Abstract:
A sensor arrangement for determining at least one of gas components and gas concentrations of gas mixtures including CO, NO x  and HC in exhaust gases of internal combustion engines, includes a measuring element which has a sensitive region; and a pump cell that includes a solid electrolyte and inner and outer pump electrodes which are opposingly disposed at least on the solid electrolyte and which effect an oxygen transfer to the measuring element, wherein the pump cell and the measuring element are spatially separated from one another, are located in different temperature zones during operation of the sensor arrangement, and are connected to one another by a diffusion segment through which oxygen can diffuse from the pump cell to the measuring element.

Description:
BACKGROUND OF THE INVENTION 
     1. Field of the Invention 
     The invention is based on a sensor arrangement for determining gas components and/or gas concentrations in gas mixtures according to the preamble of the main claim. 
     2. Description of the Related Art 
     A generic sensor arrangement for determining CO concentrations in which a pump cell pumps oxygen to a measuring element is known from Sensors and Actuators B, 9 (1992), pp. 233-239. The measuring element in this instance is disposed in a measuring chamber without a defined reference to the pump cell and the gas mixture. It is only required that a sufficient oxygen concentration be present at the measuring element. It was determined that the resistance value of an SnO 2  semiconductor gas sensor is three orders of magnitude greater in CO in air with 21% O 2  than in CO in N 2 . 
     SUMMARY OF THE INVENTION 
     The present invention thus provides a sensor arrangement for determining gas components and/or gas concentrations of gas mixtures, particularly of CO, NO x  and HC in exhaust gases of internal combustion engines, having a measuring element which has a sensitive region and having a pump cell that includes pump electrodes which are disposed on a solid electrolyte and which effect an oxygen transfer to the measuring element, characterized in that the pump cell and the measuring element are disposed so as to be spatially separated from one another such that they are located in different temperature zones during operation of the sensor arrangement. 
     The sensor arrangement according to the invention has the advantage of the provision of a good galvanic separation and thermal decoupling of the measuring element with respect to the pump cell.
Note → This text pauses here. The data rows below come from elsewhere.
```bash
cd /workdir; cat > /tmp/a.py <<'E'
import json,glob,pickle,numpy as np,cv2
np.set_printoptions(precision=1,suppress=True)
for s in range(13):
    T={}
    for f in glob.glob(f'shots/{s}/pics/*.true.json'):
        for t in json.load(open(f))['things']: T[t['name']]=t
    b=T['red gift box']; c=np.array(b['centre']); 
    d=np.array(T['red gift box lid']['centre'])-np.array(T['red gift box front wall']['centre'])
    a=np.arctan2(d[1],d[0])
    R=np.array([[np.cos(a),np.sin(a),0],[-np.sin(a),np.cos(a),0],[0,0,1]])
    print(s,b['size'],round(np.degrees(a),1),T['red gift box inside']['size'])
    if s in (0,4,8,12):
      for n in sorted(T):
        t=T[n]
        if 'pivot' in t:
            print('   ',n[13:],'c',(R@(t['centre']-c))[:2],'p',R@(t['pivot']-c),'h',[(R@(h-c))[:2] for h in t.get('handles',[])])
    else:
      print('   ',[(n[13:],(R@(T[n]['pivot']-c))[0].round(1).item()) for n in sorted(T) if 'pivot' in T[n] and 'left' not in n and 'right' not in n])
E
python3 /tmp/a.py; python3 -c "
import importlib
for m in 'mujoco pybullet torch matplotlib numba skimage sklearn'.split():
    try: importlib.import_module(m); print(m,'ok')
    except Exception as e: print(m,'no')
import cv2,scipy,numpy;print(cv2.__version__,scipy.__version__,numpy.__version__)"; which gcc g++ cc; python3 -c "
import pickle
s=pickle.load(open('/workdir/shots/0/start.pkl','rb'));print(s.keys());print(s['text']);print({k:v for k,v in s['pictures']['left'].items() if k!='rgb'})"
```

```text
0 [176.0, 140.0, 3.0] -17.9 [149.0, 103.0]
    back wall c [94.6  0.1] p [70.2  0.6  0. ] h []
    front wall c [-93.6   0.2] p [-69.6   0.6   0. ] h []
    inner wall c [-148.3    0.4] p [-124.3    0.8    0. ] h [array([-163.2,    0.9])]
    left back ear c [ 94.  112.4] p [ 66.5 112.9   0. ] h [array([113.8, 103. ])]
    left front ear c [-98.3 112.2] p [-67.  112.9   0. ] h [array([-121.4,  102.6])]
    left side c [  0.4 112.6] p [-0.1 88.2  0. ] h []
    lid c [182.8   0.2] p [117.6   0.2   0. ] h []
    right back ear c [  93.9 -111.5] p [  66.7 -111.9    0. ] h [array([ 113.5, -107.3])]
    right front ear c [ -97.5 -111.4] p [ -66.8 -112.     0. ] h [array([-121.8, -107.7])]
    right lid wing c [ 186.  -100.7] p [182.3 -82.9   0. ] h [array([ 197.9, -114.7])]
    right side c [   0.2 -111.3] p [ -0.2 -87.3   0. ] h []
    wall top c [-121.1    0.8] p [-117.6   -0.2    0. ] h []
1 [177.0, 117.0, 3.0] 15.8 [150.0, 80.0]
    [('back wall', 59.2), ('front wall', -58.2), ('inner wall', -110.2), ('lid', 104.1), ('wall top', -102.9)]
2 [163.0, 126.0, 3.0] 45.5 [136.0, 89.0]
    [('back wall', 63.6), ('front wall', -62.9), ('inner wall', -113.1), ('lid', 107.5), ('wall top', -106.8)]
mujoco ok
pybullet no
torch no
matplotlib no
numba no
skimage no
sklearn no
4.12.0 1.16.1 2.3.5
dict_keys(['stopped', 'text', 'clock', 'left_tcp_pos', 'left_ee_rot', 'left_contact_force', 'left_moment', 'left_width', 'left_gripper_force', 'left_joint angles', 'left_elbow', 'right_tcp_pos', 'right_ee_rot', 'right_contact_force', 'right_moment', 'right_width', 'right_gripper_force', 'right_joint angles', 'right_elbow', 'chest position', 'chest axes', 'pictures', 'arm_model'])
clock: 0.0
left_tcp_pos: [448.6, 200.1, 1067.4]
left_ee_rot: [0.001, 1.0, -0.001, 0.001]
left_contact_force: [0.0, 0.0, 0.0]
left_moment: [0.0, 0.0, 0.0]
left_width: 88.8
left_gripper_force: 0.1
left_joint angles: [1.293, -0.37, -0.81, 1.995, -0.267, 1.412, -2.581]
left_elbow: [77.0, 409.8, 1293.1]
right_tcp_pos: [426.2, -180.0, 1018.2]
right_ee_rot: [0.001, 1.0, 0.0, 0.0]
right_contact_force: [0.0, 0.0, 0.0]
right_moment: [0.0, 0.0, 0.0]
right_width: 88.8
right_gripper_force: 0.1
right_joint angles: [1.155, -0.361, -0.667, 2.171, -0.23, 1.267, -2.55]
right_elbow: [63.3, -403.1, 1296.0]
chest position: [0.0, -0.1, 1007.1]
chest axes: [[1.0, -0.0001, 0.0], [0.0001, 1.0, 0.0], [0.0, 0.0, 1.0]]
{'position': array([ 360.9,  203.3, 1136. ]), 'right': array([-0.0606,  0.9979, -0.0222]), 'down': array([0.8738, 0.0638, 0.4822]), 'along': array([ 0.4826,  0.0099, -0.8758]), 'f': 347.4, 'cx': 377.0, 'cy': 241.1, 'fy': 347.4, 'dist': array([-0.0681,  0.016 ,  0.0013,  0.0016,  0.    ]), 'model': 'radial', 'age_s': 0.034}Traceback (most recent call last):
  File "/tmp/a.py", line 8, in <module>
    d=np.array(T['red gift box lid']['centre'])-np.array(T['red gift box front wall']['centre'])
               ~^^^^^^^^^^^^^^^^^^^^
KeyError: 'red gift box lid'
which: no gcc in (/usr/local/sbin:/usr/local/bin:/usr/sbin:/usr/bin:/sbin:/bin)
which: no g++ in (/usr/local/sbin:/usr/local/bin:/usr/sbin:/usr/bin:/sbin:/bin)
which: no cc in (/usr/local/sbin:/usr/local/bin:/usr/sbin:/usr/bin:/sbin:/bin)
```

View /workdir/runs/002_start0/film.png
This is significant because considerably higher temperatures are necessary to operate the pump cell than the measuring element. Moreover, the object of the pump cell is to pump sufficient oxygen to the measuring element. Therefore, no feedback takes place between the pump cell and the measuring element. In this respect the galvanic separation of the pump cell and the measuring element is important. Relocating the measuring element in colder regions ultimately ensures that the measured gas is exposed to the least possible pre-catalysis. The integrated design of the sensor arrangement ultimately ensures that sufficient oxygen for eliminating the oxygen cross-sensitivity is present at the sensitive region of the measuring element. 
     Advantageous refinements and improvements of the sensor arrangement disclosed in the main claim are possible by means of the measures outlined in the dependent claims. 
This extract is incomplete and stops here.